Villaggio Crespi, un site habité de l'UNESCO

L'idée s'accroupit et se lève jusqu'au jour où Alessandra Selmi commence à faire les premières recherches sur le village ouvrier de Crespi d'Adda, maintenant protagoniste de son livre De ce côté de la rivière (Nord), le histoire du premier village industriel italien et de la famille qui l'a créé.Aujourd'hui, avec la fermeture définitive de l'usine en 2003, le village ouvrier de Crespi d'Adda, dans la commune lombarde de Capriate, est inscrit au patrimoine de l'UNESCO depuis 1995, le seul site archéologique au monde à être habité, en grande partie par les descendants des premiers ouvriers qui sont venus travailler ici à la filature de coton Benigno Crespi à la fin du XIXe siècle.
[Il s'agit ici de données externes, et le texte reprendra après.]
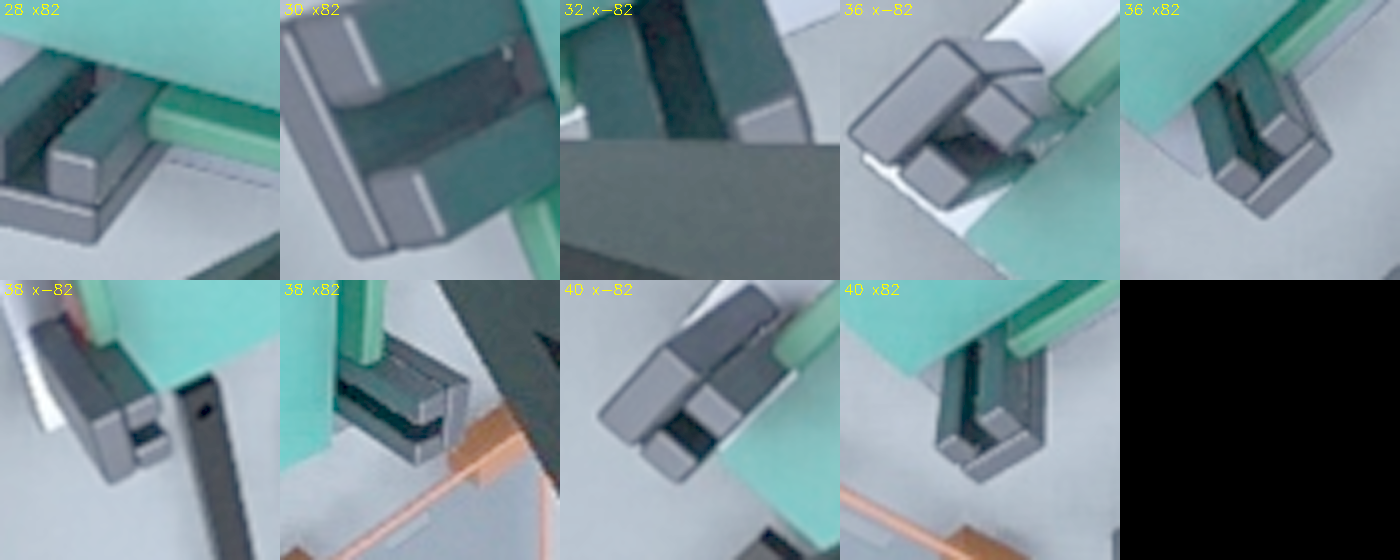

À quelques encablures de Milan, Crespi d'Adda est une destination suspendue dans le temps, un lieu d'archéologie industrielle qui transporte dans une photographie aux tons sépia, une plongée dans le Quarto Stato de Pellizza da Volpedo. «Le manoir et l'usine sont maintenant fermés, ainsi que la piscine et le théâtre, mais les maisons habitées restent, l'école fonctionne et l'église est une paroisse» dit Alessandra Selmi qui dans son livre suit l'histoire de la famille Crespi et anime le village d'histoires de vie, restituant un passé qui sent bon le capitalisme primitif et les luttes ouvrières, le champagne au Château et la soupe à l'auberge.

La vie au village

Il déplace ses protagonistes, Carlo, les Malberti, les Vitalis, Emilia dans les passions d'une civilisation qui de paysanne devient ouvrière et goûte au premier bien-être, vivant et travaillant dans un rêve : l'utopie de Cristoforo Crespi pour construire un village industriel qui donnerait du bien-être à ses ouvriers, un projet communautaire géré du berceau au cercueil autour des besoins de l'usine.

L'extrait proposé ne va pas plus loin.